Pengalaman relasi yang mendalam dengan Yesus yang tersalib membangkitkan hati Bunda Elisabeth untuk selalu bertemu dan terus-menerus mengabdi-Nya menjadi daya yang menggerakkan dan mengarahkannya. Proses identifikasi berarti pengalaman perjumpaan dengan Kristus yang menderita dengan hati yang bernyala-nyala karena cinta Allah tanpa syarat yang juga dialaminya. Sentuhan cinta Allah tersebut sedemikian dasyat sehingga Bunda Elisabeth tak dapat berbuat apa-apa, selain menyerahka diri kepada Cinta yang adalah Allah sendiri yang hadir dalam Yesus Kristus (EG, no. 39, 41). Bunda Elisabeth merasa tertawan oleh cintakasih-Nya, cintakasih yang sedemikian besarnya sampai pada penyerahan diri yang total di Salib. Disinilah Bunda Elisabeth dapat menemukan kekuatan untuk mampu menghadapi penderitaan.

Dengan demikian pengalaman Bunda Elisabeth ini mengajak para suster sebagai generasi penerus kongregasi bahwa Kristus menanggung sengsara

bersama kita dan bersama mereka yang menderita. Identifikasi dengan Yesus yang menderita sungguh meneguhkan, menguatkan Bunda Elisabeth juga para suster CB sehingga semakin disadarkan pula bahwa Allah tak pernah meninggalkan umat-Nya (EG, no. 65).

c. Doa menggerakan kita untuk ikut ambil bagian dalam Duka-Nya

Sebagaimana yang dialami Bunda Elisabeth bahwa pengalaman perjumpaan dengan Yesus yang tersalib melahirkan cinta yang mendalam sehingga ia memiliki kerinduan akan pengabdian cinta”….Semoga hatiku bernyala-nyala karena cinta, buatlah aku cakap dalam pengabdian-Mu…” (EG, no. 39). Ikut ambil bagian berarti terlibat dalam pengabdian kerasulan kongregasi. Pengalaman doa dan dari gerakkan cinta Allah inilah yang menjadi bagian hakiki dalam seluruh pelayanan kerasulan Bunda Elisabeth juga para suster di zaman ini. Allah lah yang memprakarsai seluruh pelayanan kita. Pengalaman dicintai Allah telah mendorong dan menggerakkan Bunda Elisabeth untuk ambil bagian dalam Duka-Nya.

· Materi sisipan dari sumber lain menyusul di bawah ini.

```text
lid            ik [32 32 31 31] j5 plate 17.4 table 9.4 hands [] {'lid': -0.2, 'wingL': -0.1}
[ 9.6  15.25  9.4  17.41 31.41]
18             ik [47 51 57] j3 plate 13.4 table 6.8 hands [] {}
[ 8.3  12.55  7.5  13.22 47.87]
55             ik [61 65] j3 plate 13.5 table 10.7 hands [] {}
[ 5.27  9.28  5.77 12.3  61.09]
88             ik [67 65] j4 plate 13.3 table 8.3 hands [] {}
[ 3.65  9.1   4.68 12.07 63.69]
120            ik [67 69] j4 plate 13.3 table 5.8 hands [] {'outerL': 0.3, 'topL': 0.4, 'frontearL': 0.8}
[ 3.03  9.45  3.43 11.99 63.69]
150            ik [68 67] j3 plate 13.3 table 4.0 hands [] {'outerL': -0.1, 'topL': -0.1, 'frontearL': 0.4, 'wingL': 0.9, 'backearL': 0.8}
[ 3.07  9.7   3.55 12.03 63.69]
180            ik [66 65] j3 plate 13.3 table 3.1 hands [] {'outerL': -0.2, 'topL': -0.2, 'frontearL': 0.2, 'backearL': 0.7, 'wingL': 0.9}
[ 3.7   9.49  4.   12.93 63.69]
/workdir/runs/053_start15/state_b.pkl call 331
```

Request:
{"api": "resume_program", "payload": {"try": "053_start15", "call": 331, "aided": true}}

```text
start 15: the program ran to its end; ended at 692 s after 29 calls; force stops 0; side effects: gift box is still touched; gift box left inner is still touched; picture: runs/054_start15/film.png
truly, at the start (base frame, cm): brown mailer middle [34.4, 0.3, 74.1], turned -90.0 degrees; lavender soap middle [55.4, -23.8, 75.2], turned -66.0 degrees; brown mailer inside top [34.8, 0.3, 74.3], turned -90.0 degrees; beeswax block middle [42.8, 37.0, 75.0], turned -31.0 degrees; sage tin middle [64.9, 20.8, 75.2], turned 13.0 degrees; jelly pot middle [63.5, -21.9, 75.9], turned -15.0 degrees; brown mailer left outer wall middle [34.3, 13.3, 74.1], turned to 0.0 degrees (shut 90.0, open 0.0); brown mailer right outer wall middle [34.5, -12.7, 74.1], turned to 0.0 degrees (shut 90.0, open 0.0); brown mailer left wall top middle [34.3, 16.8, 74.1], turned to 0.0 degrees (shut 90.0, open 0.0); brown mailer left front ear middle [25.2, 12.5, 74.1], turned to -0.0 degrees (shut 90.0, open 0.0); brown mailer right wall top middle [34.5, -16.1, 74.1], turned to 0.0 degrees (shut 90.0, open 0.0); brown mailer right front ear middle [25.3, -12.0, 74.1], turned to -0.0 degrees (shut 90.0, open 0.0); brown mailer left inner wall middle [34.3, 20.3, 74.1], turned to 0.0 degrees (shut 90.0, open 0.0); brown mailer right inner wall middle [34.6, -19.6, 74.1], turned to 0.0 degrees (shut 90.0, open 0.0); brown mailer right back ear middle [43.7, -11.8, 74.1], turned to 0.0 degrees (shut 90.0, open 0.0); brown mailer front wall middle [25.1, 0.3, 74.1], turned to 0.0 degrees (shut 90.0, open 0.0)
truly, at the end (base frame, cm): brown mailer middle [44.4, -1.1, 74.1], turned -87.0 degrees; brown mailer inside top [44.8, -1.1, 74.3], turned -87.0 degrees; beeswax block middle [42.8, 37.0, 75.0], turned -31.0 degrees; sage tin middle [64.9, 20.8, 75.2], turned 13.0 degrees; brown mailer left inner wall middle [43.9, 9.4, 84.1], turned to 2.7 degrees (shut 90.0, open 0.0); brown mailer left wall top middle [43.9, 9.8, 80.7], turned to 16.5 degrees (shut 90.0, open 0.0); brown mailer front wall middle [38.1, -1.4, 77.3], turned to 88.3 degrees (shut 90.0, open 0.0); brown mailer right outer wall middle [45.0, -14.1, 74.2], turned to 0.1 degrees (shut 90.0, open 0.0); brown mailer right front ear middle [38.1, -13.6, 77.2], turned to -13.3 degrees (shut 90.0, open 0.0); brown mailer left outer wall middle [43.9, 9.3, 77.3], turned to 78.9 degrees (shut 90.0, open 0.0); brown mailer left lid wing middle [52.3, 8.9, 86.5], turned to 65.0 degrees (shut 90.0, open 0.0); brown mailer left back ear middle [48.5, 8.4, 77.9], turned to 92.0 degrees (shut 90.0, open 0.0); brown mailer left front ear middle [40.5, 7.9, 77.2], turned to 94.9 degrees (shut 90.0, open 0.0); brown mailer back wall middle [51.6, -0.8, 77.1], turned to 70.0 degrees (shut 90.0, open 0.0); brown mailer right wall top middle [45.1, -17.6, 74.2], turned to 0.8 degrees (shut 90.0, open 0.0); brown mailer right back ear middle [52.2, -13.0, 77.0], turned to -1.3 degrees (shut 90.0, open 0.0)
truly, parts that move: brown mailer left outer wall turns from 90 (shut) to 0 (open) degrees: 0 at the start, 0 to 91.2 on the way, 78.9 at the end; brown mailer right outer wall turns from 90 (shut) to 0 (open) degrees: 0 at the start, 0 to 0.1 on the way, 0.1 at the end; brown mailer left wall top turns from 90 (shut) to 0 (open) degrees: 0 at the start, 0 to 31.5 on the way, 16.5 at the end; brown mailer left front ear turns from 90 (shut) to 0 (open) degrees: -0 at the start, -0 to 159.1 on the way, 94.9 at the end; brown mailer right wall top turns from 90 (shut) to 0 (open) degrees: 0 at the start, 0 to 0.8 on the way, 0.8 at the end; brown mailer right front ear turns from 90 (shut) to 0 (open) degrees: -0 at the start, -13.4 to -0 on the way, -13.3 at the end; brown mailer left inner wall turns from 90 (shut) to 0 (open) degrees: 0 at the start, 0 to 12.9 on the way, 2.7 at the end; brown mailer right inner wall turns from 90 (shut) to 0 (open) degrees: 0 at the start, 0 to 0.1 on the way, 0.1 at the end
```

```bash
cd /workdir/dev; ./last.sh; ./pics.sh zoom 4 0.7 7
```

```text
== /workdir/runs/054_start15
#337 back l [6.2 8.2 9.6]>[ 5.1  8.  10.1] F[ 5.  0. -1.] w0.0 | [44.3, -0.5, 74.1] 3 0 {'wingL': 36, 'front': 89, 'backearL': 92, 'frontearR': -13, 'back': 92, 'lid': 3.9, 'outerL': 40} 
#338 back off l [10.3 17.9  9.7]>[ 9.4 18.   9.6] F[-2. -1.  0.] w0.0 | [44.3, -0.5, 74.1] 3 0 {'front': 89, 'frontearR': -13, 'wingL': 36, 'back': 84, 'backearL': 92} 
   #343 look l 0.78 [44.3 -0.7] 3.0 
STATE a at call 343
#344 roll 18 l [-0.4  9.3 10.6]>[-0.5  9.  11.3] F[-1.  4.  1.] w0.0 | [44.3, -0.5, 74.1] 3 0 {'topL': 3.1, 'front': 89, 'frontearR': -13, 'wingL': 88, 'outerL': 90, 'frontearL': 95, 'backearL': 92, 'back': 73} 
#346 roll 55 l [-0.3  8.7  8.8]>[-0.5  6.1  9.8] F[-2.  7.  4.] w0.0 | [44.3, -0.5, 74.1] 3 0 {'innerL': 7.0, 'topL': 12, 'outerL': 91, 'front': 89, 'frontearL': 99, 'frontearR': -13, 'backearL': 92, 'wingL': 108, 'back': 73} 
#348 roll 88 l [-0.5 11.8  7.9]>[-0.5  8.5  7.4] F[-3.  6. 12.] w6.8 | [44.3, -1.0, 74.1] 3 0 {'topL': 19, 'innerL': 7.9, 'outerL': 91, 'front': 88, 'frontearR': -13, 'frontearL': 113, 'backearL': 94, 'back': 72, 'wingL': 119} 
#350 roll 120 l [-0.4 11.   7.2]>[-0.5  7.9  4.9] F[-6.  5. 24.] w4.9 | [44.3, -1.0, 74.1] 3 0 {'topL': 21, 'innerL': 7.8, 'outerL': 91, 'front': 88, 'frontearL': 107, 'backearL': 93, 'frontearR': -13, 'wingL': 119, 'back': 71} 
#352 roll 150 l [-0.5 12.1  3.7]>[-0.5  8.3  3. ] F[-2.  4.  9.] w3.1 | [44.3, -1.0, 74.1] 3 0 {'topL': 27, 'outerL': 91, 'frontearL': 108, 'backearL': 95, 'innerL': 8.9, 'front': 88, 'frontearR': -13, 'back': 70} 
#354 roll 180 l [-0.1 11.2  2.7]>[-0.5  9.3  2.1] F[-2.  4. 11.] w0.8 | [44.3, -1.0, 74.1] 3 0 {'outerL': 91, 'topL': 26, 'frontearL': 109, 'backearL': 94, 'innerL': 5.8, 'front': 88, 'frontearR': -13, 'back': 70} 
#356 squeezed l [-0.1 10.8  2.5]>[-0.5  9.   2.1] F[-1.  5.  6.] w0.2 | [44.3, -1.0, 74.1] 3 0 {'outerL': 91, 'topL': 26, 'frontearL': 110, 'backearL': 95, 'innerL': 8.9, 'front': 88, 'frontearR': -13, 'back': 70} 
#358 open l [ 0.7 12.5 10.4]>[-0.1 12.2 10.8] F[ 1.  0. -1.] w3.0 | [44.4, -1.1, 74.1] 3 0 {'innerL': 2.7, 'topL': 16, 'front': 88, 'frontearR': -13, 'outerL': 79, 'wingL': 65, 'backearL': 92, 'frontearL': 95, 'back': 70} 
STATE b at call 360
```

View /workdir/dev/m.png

Persatuan dengan Allah yang dialami dalam pengalaman mistik telah memampukannya untuk menangkap keprihatinan Allah akan keselamatan manusia. Inilah yang mendorong Bunda Elisabeth untuk “minta bagian” untuk “dilibatkan”, diikutsertakan dalam karya keselamatan Allah dan hal tersebut merupakan kebahagiaan serta ucapan syukur yang mendalam kepada Allah (EG, no. 100). Demikian pula dengan kita para suster CB, diajak untuk ikut serta ambil bagian dalam Duka-Nya dalam hidup dan pelayanan kita (KP, 2011: 51).